Yma dá adeus a 2020
O plano original da Yma era trazer o sucessor de seu ótimo disco de estreia Par de Olhos ainda em 2020, mas, como aconteceu com todo mundo, ela teve de mudar completamente de ideia. “Durante o ano, fui registrando tudo o que vinha, como vinha, sem peso, julgamento, pretensão ou expectativa, como mero exercício criativo para manter as ideias em movimento”, lembra a cantora e compositora paulistana. Estou começando o processo de ouvir com cuidado esses registros e a partir disso refletir e elaborar, se singles, disco, ou seja lá, o que virá”. Assim, encerra seu 2020 com o single “White Peacock” que, como o single que lançou no meio do ano, “No Aquário”, já estava no repertório dos shows e chega ao público em primeira mão pelo Trabalho Sujo.
Balada oitentista com leve toque psicodélico e o sax mais rasgado que você vai ouvir em 2020, o novo single, parceria da cantora com o amigo Zé Motta, já tem dois anos: “Fiquei extasiada, lia aquele conjunto de palavras e sentia um quê de misticismo. belo e surreal, ao mesmo tempo que me trazia imagens caóticas, de um concreto sujo numa cidade agitada as pessoas apressadas.. certamente me conectei de cara”, aos poucos ela compôs a melodia e juntos foram adaptando as palavras para a nova canção. “Um bom tempo depois, durante um ensaio com a banda, comecei a tocá-la na guitarra e a turma foi entrando na onda. Não demorou muito pra música entrar no repertório do show. no fim, me peguei apaixonada por ela e resolvi gravar.”
As gravações começaram no ano passado, conduzidas por seu produtor e companheiro Fernando Rischbieter. E o solo rasgado que caracteriza a faixa veio logo depois, quando o saxofonista alemão Humphrey Heim viu um de seus shows e se dispôs a colaborar. “E eu que sou perdidamente louca por saxofones, senti uma boa intuição e topei na hora”, lembra Yma. “No dia de gravar com ele ficamos um tempão refletindo sobre a relação entre o pavão do título e o solo de sax e fomos fundo – de repente ele estava ali, no estúdio, gritando. Era o pavão gritando de dentro dele em forma de solo de sax. Nunca fiquei tão arrepiada numa gravação.”

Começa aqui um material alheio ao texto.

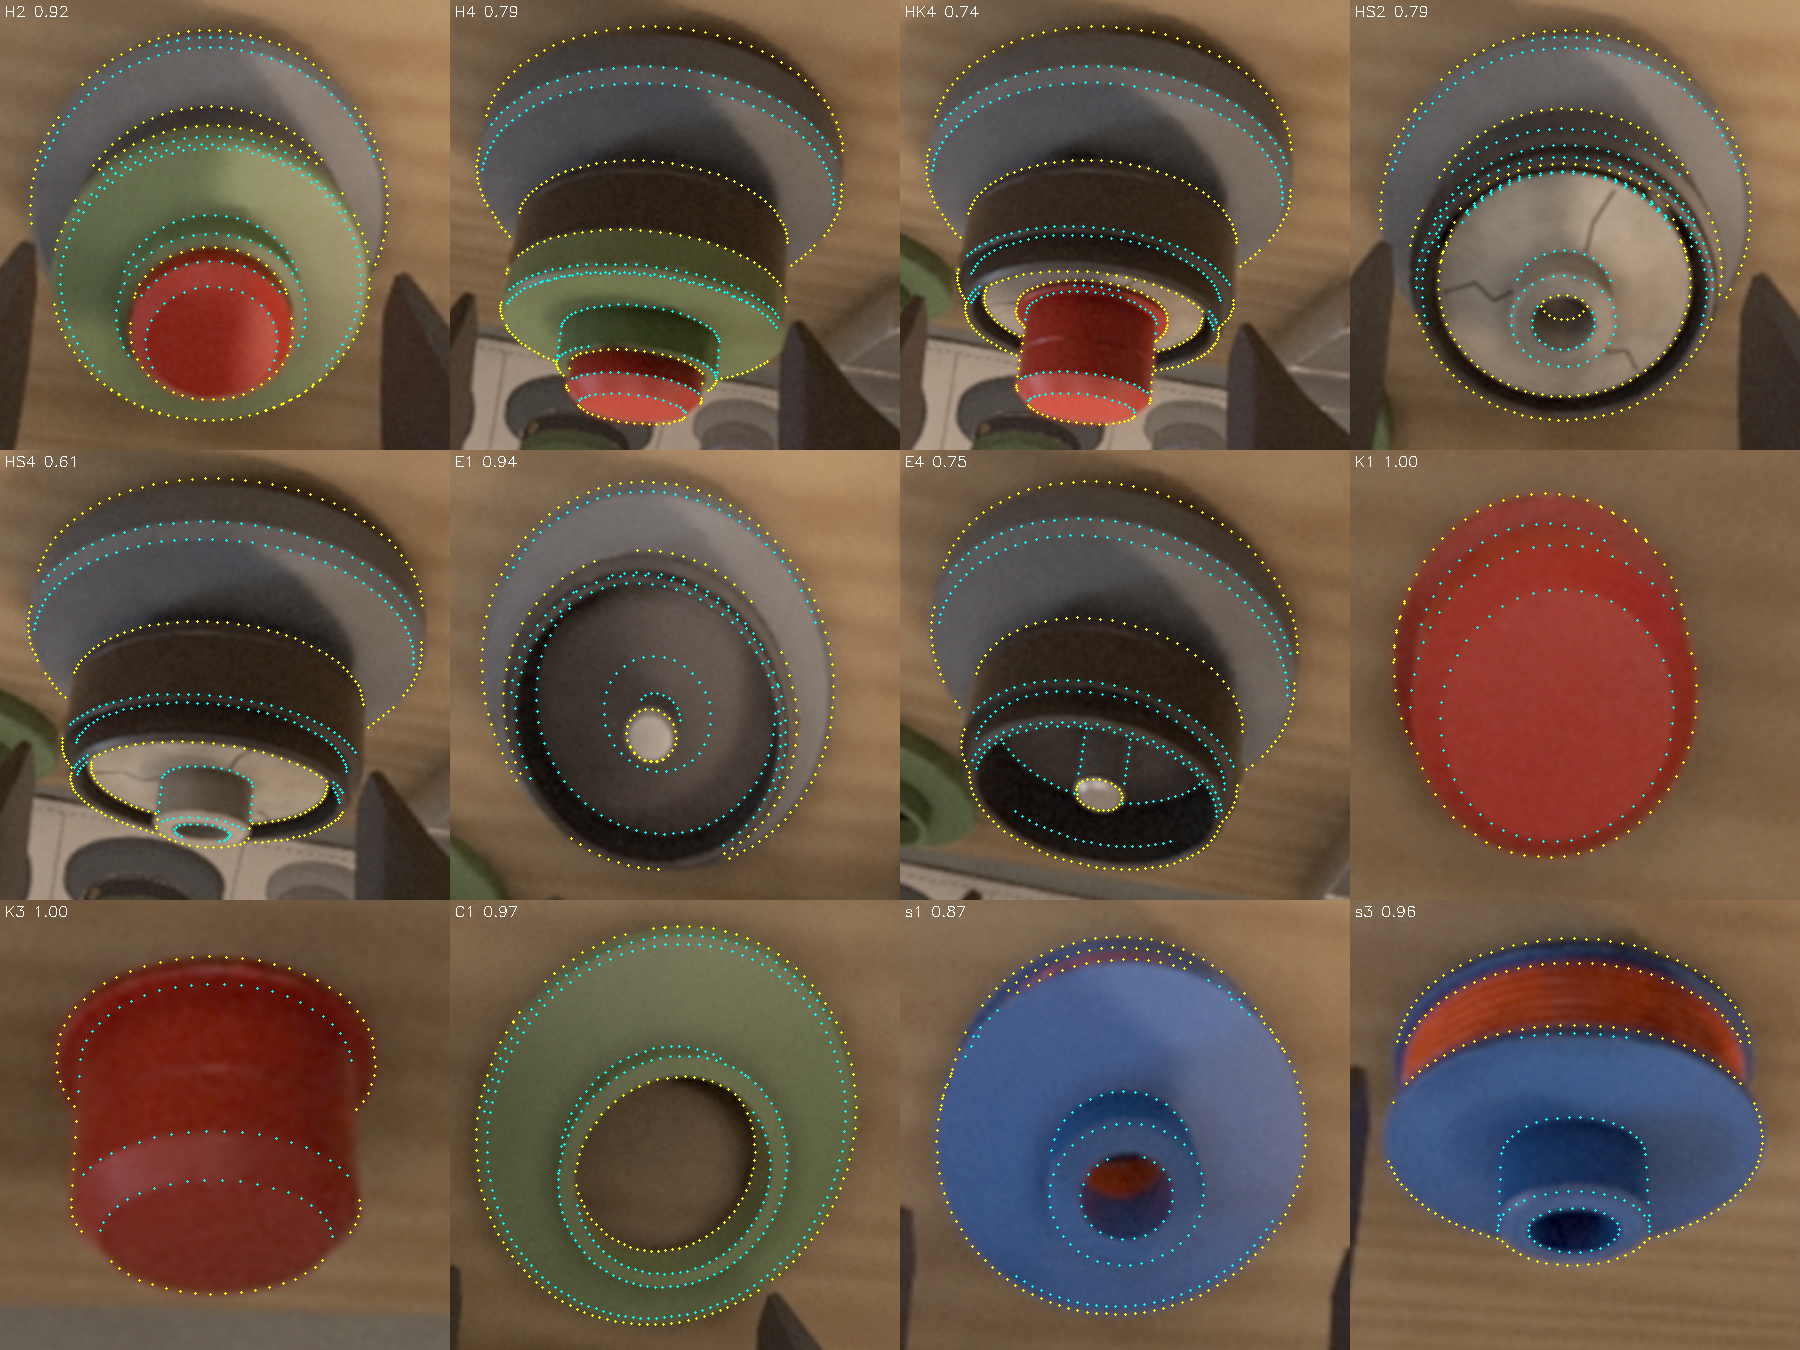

Ela comenta sobre os singles que lançou esse ano e sua relação com o próximo álbum. “Esses dois singles são experiências isoladas – e apesar de haver entre elas uma certa relação com a fase Par de Olhos, por terem estado presentes nos shows -, acho que já começam a apontar, de leve, para esses novos lugares. então certamente é um período de transição.” O disco, no entanto, ainda é um mistério: “Esse ano foi completamente atípico e assombroso, pra mim e talvez para toda humanidade. Criar, experimentar música e arte, pelo menos da maneira que eu conhecia, não pôde ser uma prioridade. A meta era manter a mente sã e imunidade lá em cima.”
Ela se aprofunda sobre sua relação com o isolamento social deste ano. “No primeiro semestre eu só enlouqueci, tive uma dificuldade imensa de me conectar com a realidade, no sentido mais literal possível. Acordava e todos os dias não estava ali. Estava fora. Fora do corpo e da mente. O medo dominava meus pensamentos. Cresci ouvindo meu pai falar em previsões catastróficas, das mais diversas linhas místicas, então meu imaginário de fim de mundo é aquele bem clichê do cinema sensacionalista, onde tudo acontece ao mesmo tempo; pandemias, o mar engolindo tudo, mercados vazios, alienígenas, crise hídrica, podres poderes, guerra civis.. Pera, agora, escrevendo assim, aos poucos, os filmes não parecem mais tão distantes, né?”, ri desesperada.
“Por acaso, fiquei uns dias sozinha em casa. Ter ficado sozinha foi crucial pra conseguir me reconectar. não apenas sozinha, mas em silêncio. Nua com aqueles pensamentos todos. Comecei primeiro a provocá-los, indagá-los e por fim aceitá-los. Acho que foi um movimento que quebrou com os padrões que eu havia criado. Depois foi tudo voltando pro lugar. Não existe fórmula, mas foi o caminho que encontrei – e assim sigo, tentando enfrentar os medos, sempre sonhando com solos de sax.” “White Peacock” está disponível nas plataformas digitais nesta sexta e terá clipe no ano que vem.